Isu SARA Mencuat Jelang Pilkada 2024, Bawaslu Banjar Lakukan Penelusuran

Isu SARA menjelang Pilkada 2024 di Kabupaten Banjar mencuat dan jadi perbicangan belakangan ini. Bawaslu pun mulai menelusuri.

Komisioner Bawaslu Banjar, Ramliannoor, ketika ditemui seusai pengundian nomor urut pasangan calon Pilkada Banjar 2024. Foto: bakabar.com/Hendra Lianor

bakabar.com, MARTAPURA - Isu mempertentangkan Suku, Agama, Ras, dan Antargolongan (SARA) yang mencuat menjelang Pilkada Serentak 2024, mulai ditelisik Badan Pengawas Pemilu (Bawaslu) Banjar. 

Dugaan tersebut berawal dari peredaran audio yang dikabarkan direkam dalam acara silaturahmi salah seorang anggota Komisi VIII DPR RI 2019-2024, Syaifullah Tamliha, dengan anggota BPD se-Banjar, Kamis (19/9) lalu.

Sejumlah anggota BPD yang hadir dalam kegiatan itu lantas menyayangkan,  karena dikhawatirkan dapat memicu provokasi menjelang Pilkada Banjar 2024.

Tidak ingin berkembang luas, Bawaslu Banjar mulai menelusuri dugaan  mempertentangkan SARA tersebut.

"Kami sudah melakukan rapat pleno internal," papar Komisioner Bawaslu Banjar, Ramliannoor, seusai penetapan nomor urut pasangan calon Pilkada Banjar 2024, Senin (23/9).

"Telah diputuskan bahwa kami akan melakukan penelusuran apakah melanggar undang-undang atau tidak," sambungnya.

Bawaslu Banjar sendiri belum menerima laporan terkait dugaan tersebut.

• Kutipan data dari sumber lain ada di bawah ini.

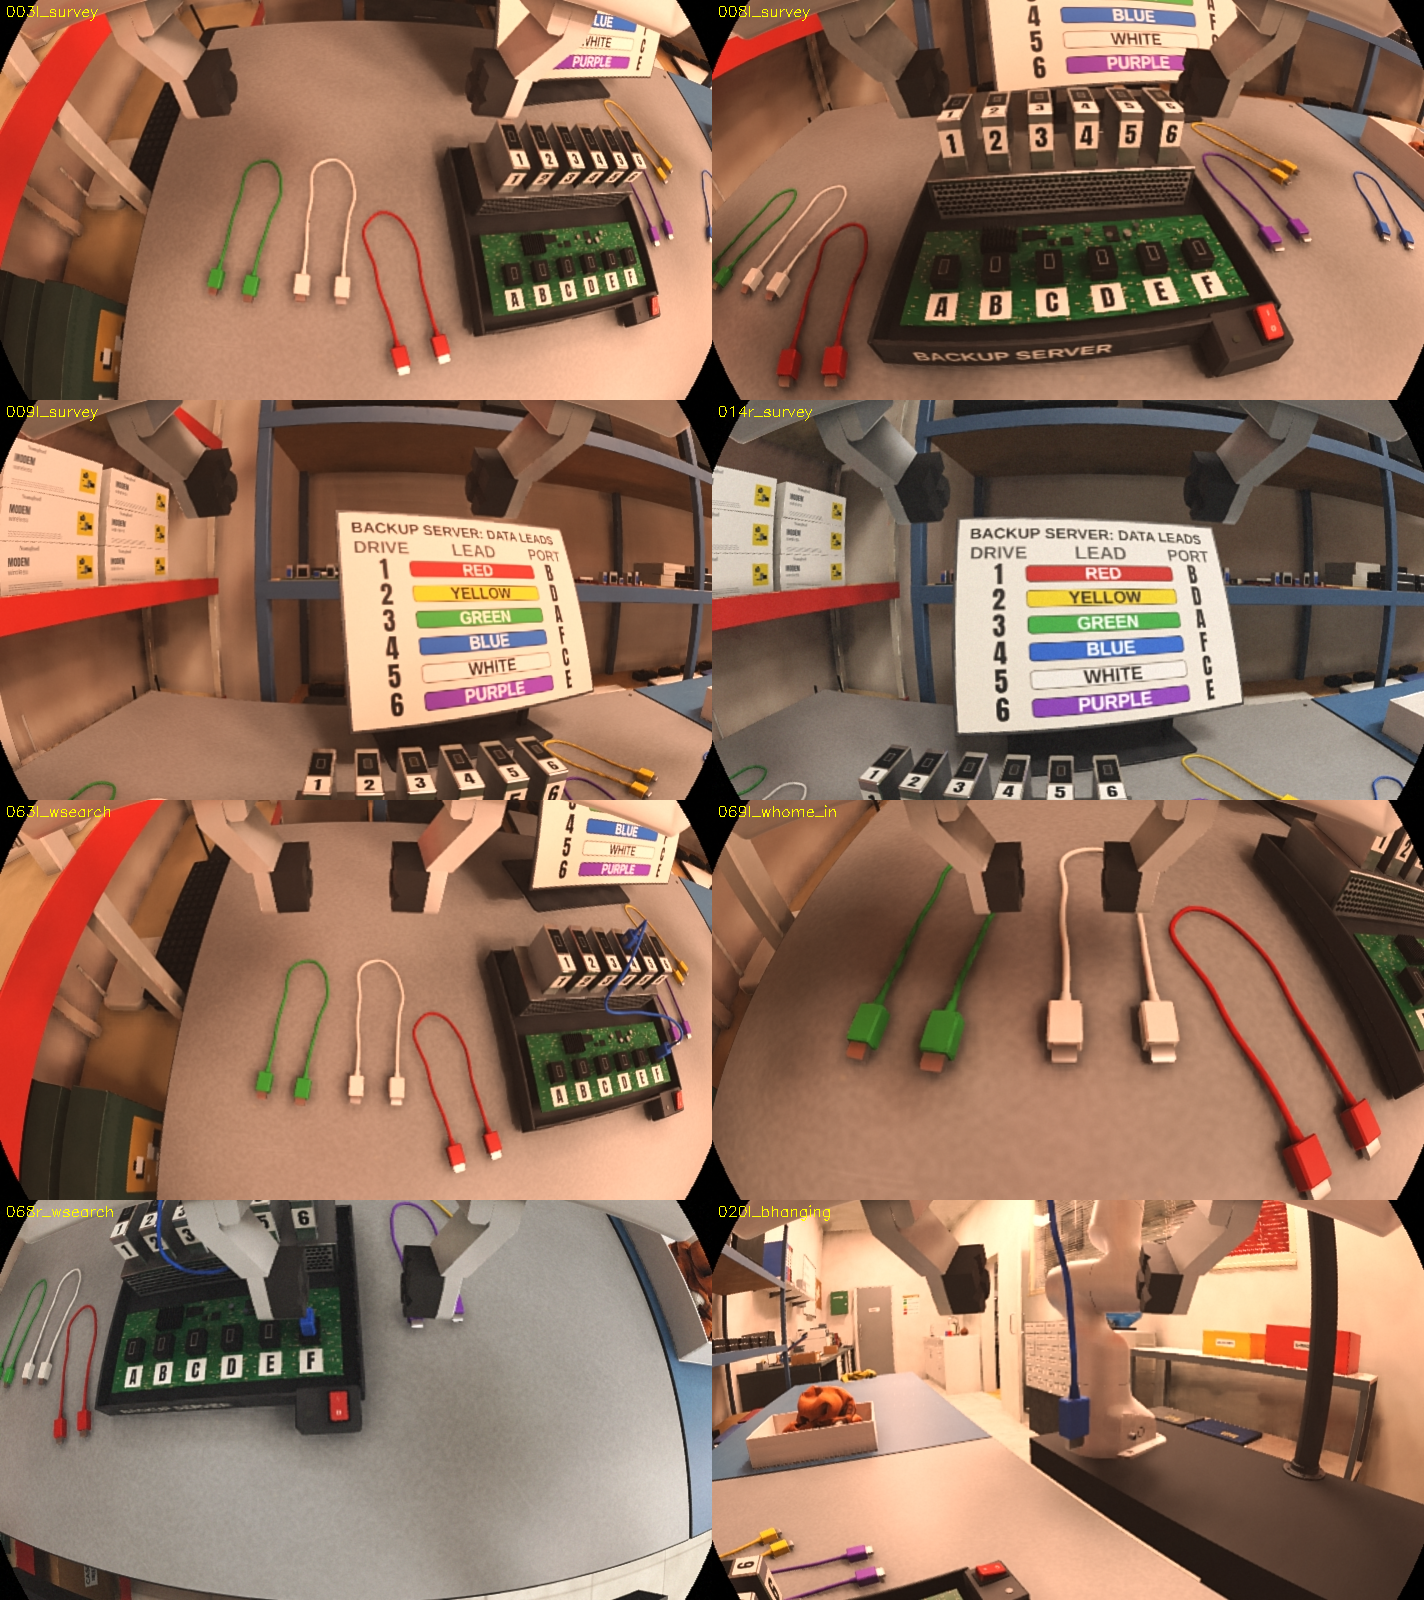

Meski demikian, isu dapat dianggap sebagai temuan awal sehingga perlu ditelusuri lebih jauh.

"Kami berharap isu tersebut tidak berkembang besar, sekaligus mengingatkan semua pasangan calon maupun masyarakat agar bijak dan menghormati keberagaman," harap Ramli. 

Sementara ketika dikonfirmasi, Syaifullah Tamliha menepis dugaan telah mempertentangkan SARA. Dalam kegiatan silaturahmi dengan BPD, Tamliha juga menegaskan kapasitas sebagai anggota DPR RI yang memberikan wawasan kebangsaan.

"Termasuk saya juga mengingatkan, bahwa di semua negara termasuk Indonesia, ketika pemilu maupun pilkada, tidak menutup kemungkinan (terjadi) perang politik identitas," tukas Tamliha.

Politisi Partai Persatuan Pembangunan (PPP) itu juga menilai boleh saja menggunakan strategi politik identitas dalam pemilu, sembali mencontohkan Partai Keadilan Sejahtera (PKS).

"Semua negara termasuk indonesia, boleh saja (politik identitas). PKS menang (pemilu) di Jakarta menggunakan politik identitas sebagai partai Islam. Orang memilih berdasarkan suku juga pilihan," beber Tamliha.

Disinggung terkait dugaan pelanggaran yang mulai ditelusuri pihak berwenang, Tamliha mengeklaim punya imunitas, "Saya anggota DPR RI dan punya imunitas untuk berbicara," tutupnya.